Ms. Dunlap likewise provided services for InSight. It paid her $39,440 in tax year 2016 and $36,855 in 2017, which payments were reported to the IRS as "nonemployee compensation" on Forms 1099-MISC, Miscellaneous Income.

Ms. Dunlap also received two forms of passive income. She received $23 in 2016 and $24 in 2017 in interest, from the Prudential Insurance Company of America (hereinafter Prudential), which were reported to the IRS on Forms 1099-INT, Interest Income. And she received $69 in 2016 and $31 in 2017 in royalty payments, from the NGO Development Corporation, Inc (hereinafter NGO), which were reported to the IRS on Forms 1099-MISC as "royalties."

Ms. Dunlap did not file an income tax return for either tax year 2016 or 2017. The IRS, pursuant to section 6020(b), prepared a substitute for return (sometimes referred to hereafter as an SFR) for each of the years in issue on the basis of the aforementioned third-party information returns. The IRS then sent Ms. Dunlap two Letters 1862, Initial Contact Letter-Substitute for Return (one for 2016 and one for 2017). Both letters had as attachments a Form 13496, IRC Section 6020(b) Certification, a Form 4549, Report of Income Tax Examination Changes, and a Form 886-A, Explanation of Items. The Letters 1862 advised Ms. Dunlap that she failed to file returns for tax years 2016 and 2017 and gave her three options: (1) file returns for those years; (2) review the three documents attached to each letter, sign the Forms 4549, and return them to the IRS with payment for the balance due; or (3) review the three documents and send the IRS a written statement indicating why she disagreed with the Forms 4549. The Letters 1862 also advised Ms. Dunlap that failure to take any one of the above three actions would result in the IRS issuing her a notice of deficiency. Ms. Dunlap responded to the letters, asserting that she was not liable for the proposed tax deficiencies for frivolous reasons similar to those asserted at trial.

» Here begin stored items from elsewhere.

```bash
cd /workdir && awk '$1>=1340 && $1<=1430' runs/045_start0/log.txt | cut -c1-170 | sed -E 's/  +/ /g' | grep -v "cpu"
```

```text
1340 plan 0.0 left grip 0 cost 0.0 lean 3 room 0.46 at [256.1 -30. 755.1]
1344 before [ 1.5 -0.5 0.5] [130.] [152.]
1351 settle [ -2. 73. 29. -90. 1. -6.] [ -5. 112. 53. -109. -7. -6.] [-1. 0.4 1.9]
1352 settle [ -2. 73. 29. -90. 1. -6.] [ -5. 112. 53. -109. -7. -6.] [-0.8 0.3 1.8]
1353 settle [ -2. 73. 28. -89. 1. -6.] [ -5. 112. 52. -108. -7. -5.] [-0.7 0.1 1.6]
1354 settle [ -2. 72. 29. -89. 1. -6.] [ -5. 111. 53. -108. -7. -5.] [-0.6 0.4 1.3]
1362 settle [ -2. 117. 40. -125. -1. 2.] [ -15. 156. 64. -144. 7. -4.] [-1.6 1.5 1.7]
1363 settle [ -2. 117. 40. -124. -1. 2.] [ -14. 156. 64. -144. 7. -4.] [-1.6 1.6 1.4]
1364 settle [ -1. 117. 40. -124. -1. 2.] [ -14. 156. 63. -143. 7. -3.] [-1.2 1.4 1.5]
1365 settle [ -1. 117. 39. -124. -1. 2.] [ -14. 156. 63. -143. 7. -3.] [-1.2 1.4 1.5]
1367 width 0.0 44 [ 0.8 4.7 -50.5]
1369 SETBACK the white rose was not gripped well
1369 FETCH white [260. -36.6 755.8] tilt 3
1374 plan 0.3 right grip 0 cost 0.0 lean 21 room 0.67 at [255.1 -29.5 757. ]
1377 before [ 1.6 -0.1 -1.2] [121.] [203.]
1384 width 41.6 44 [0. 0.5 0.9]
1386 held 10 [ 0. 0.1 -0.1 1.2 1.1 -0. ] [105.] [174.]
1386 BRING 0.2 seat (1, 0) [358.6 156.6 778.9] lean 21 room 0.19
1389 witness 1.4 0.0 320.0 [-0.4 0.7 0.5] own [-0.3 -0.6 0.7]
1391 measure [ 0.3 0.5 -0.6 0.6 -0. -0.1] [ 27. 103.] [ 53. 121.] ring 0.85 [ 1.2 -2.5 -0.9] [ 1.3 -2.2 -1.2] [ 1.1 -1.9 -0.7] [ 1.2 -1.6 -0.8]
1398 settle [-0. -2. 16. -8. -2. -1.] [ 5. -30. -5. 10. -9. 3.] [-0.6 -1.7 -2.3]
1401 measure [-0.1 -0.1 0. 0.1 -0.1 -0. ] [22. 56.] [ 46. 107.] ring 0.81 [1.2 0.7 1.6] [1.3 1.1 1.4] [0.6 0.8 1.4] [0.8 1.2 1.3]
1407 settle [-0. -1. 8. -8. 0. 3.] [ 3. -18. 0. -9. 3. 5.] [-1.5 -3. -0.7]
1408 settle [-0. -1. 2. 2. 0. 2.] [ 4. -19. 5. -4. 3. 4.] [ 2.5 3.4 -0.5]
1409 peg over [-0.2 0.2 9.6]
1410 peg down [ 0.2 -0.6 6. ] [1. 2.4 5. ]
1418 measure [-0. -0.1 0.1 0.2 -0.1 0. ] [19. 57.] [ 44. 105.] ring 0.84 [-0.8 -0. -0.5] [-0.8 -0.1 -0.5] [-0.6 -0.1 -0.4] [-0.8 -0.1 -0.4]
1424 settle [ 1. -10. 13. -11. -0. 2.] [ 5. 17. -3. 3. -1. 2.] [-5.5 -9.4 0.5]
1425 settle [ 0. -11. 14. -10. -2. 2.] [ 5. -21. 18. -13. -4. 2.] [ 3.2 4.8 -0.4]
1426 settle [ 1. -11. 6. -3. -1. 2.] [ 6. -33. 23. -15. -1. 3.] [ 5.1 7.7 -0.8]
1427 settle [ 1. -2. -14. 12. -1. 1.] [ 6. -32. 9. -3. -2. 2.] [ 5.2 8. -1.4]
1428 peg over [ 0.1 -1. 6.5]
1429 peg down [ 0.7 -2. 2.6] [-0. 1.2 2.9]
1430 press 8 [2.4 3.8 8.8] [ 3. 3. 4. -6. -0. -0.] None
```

The IRS subsequently issued Ms. Dunlap the two separate October 25, 2021, notices of deficiency for tax years 2016 and 2017, which led her to timely file a Petition with this Court.

OPINION

I. Burden of Proof

We generally presume that the IRS's determinations in a notice of deficiency are correct and impose upon the taxpayer the burden of proving those determinations erroneous. Rule 142(a); see Welch v. Helvering, 290 U.S. 111, 115 (1933). However, this presumption does not automatically apply here as the deficiency determinations in this case are based on unreported income. The Court of Appeals for the Sixth Circuit (the circuit to which an appeal in this case would normally lie absent a contrary stipulation-see section 7482(b)) has held that a deficiency determination involving unreported income is not entitled to the presumption of correctness unless respondent, the IRS, can provide at least a "minimal" factual predicate or foundation of substantive evidence linking the taxpayer to the income-producing activity or to the receipt of funds. See United States v. Walton, 909 F.2d 915, 918-19 (6th Cir. 1990); Garavaglia v. Commissioner, T.C. Memo. 2011-228, 2011 WL 4448913, at *19, aff'd, 521 Fed.Appx. 476 (6th Cir. 2013). Once the IRS has carried this initial burden, the presumption of correctness attaches to the notice of deficiency and the taxpayer has the burden to rebut that presumption by establishing, by a preponderance of the evidence, that the deficiency determinations are arbitrary or erroneous. See Garavaglia, 2011 WL 4448913, at *19; see also I.R.C. §§ 6201(d), 7491(a).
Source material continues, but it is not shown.